Dang Y, Lowe G M, Edwards S W, Galvani D W
University Department of Haematology, Royal Liverpool University Teaching Hospital, U.K.
Leuk Res. 1993 Dec;17(12):1037-44. doi: 10.1016/0145-2126(93)90160-m.
When purified control neutrophils were primed with GM-CSF, a significant increase in FMLP-induced MPO release was observed (mean +/- S.E.M., 3.4 +/- 0.8 mU/10(7) unprimed cells compared to 6.5 +/- 1.1 mU/10(7) primed cells, p < 0.001). This MPO release was greatly augmented by Cytochalasin B (Cy B), but after the addition of Cy B the priming effects of GM-CSF became less obvious. Exposure to GM-CSF without FMLP did not enhance MPO release. Within whole blood, FMLP produced negligible MPO release, but priming with GM-CSF prior to FMLP always resulted in a significant increase in MPO release. Myelodysplastic neutrophils released similar amounts of MPO in response to FMLP, compared with control cells (3.4 +/- 0.8 mU/10(7) control cells compared to 2.7 +/- 0.3 mU/10(7) MDS cells, p > 0.05). Priming with GM-CSF produced an increase in FMLP-stimulated MPO release comparable with control cells. In terms of total MPO content, although some MDS patients exhibited low levels, as a group there was no significant difference from controls (169 +/- 21 mU/10(7) control cells compared with 157 +/- 19 mU/10(7) MDS cells). These findings suggest that MPO activity is not a universal defect in MDS and cannot account for the defects in respiratory burst activity in these neutrophils.

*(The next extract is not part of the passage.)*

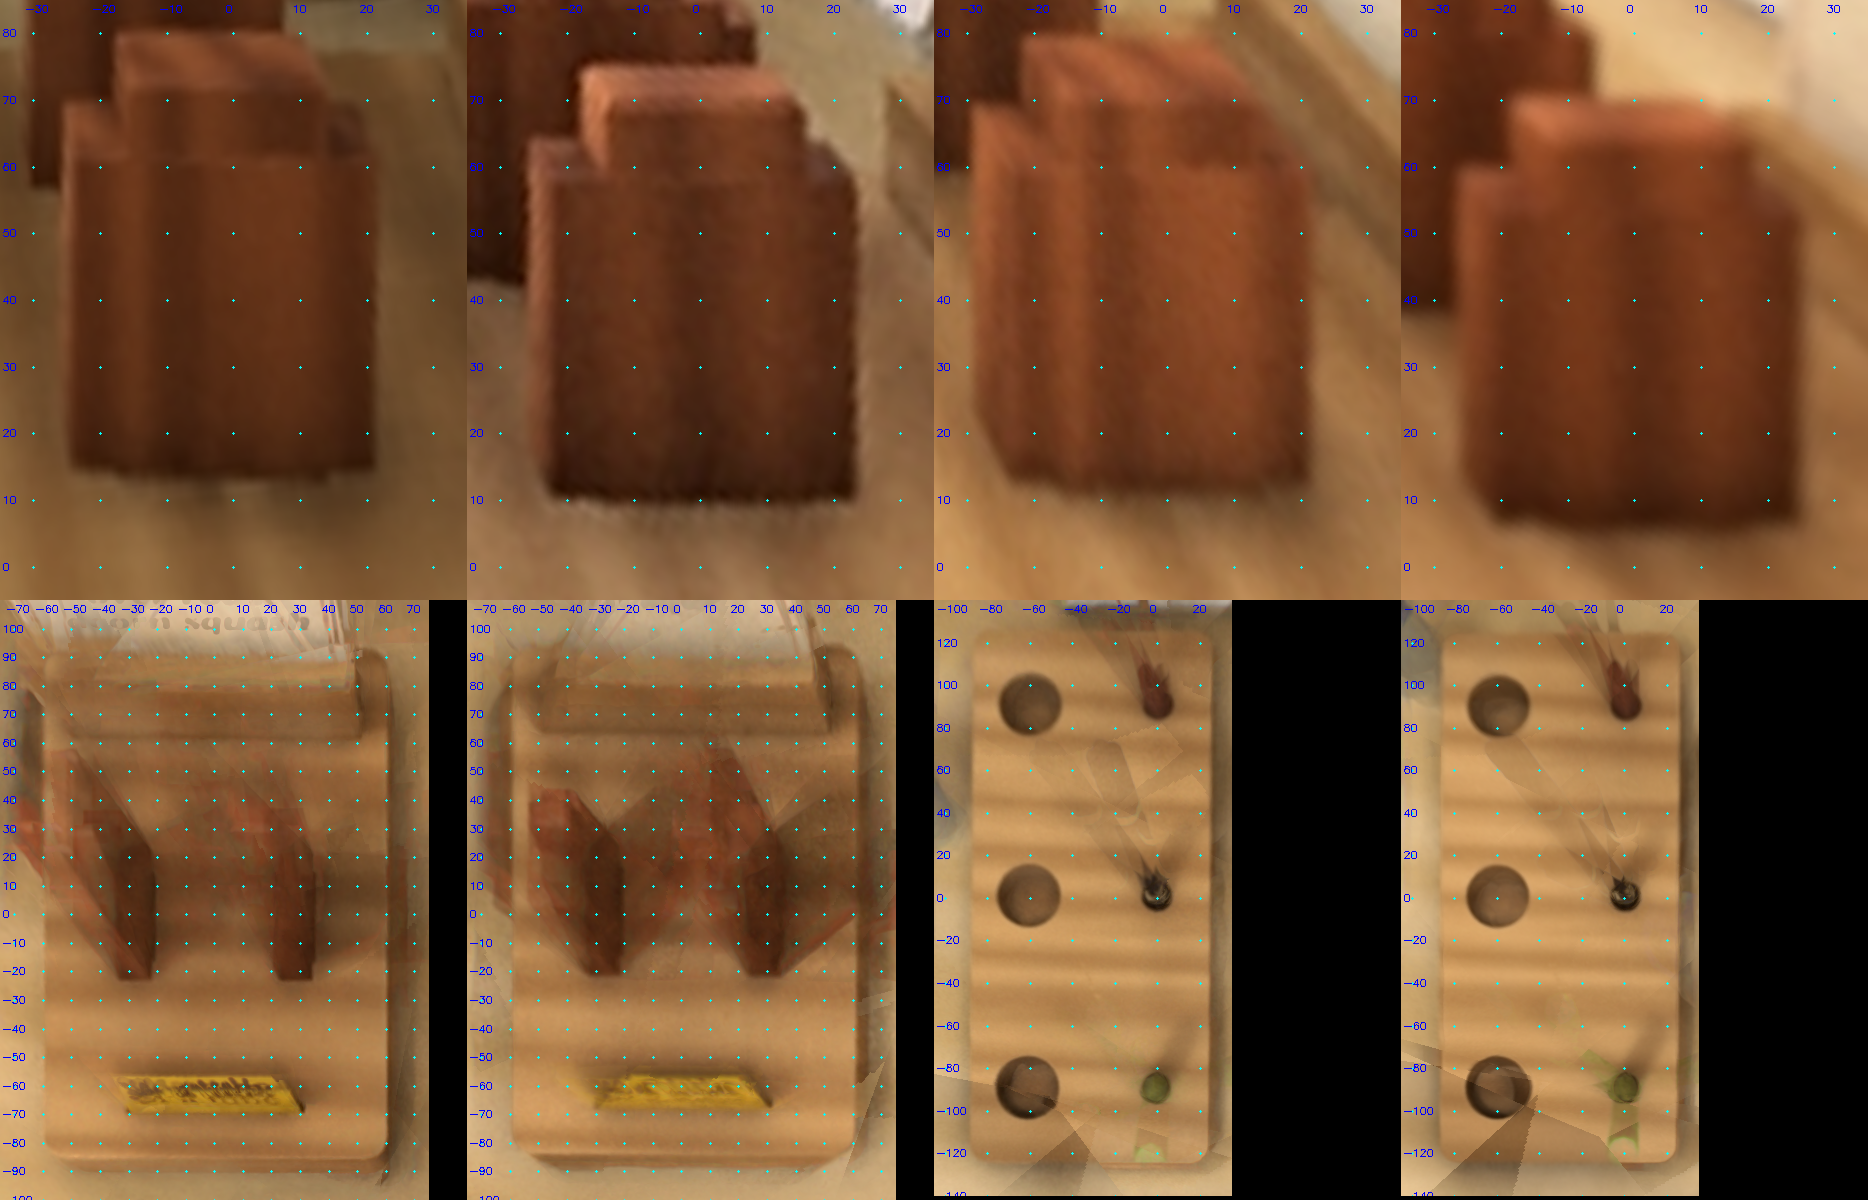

当用粒细胞-巨噬细胞集落刺激因子(GM-CSF)预处理纯化的对照中性粒细胞时,观察到甲酰甲硫氨酸-亮氨酸-苯丙氨酸(FMLP)诱导的髓过氧化物酶(MPO)释放显著增加(平均值±标准误,未预处理细胞为3.4±0.8 mU/10⁷个细胞,预处理细胞为6.5±1.1 mU/10⁷个细胞,p<0.001)。细胞松弛素B(Cy B)可极大增强这种MPO释放,但加入Cy B后GM-CSF的预处理作用变得不那么明显。单独暴露于GM-CSF而无FMLP时不会增强MPO释放。在全血中,FMLP引起的MPO释放可忽略不计,但在FMLP之前用GM-CSF预处理总是会导致MPO释放显著增加。与对照细胞相比,骨髓增生异常综合征(MDS)患者的中性粒细胞对FMLP释放的MPO量相似(对照细胞为3.4±0.8 mU/10⁷个细胞,MDS细胞为2.7±0.3 mU/10⁷个细胞,p>0.05)。用GM-CSF预处理可使FMLP刺激的MPO释放增加,与对照细胞相当。就MPO总含量而言,尽管一些MDS患者水平较低,但作为一个整体与对照组无显著差异(对照细胞为169±21 mU/10⁷个细胞,MDS细胞为157±19 mU/10⁷个细胞)。这些发现表明,MPO活性不是MDS中的普遍缺陷,不能解释这些中性粒细胞呼吸爆发活性的缺陷。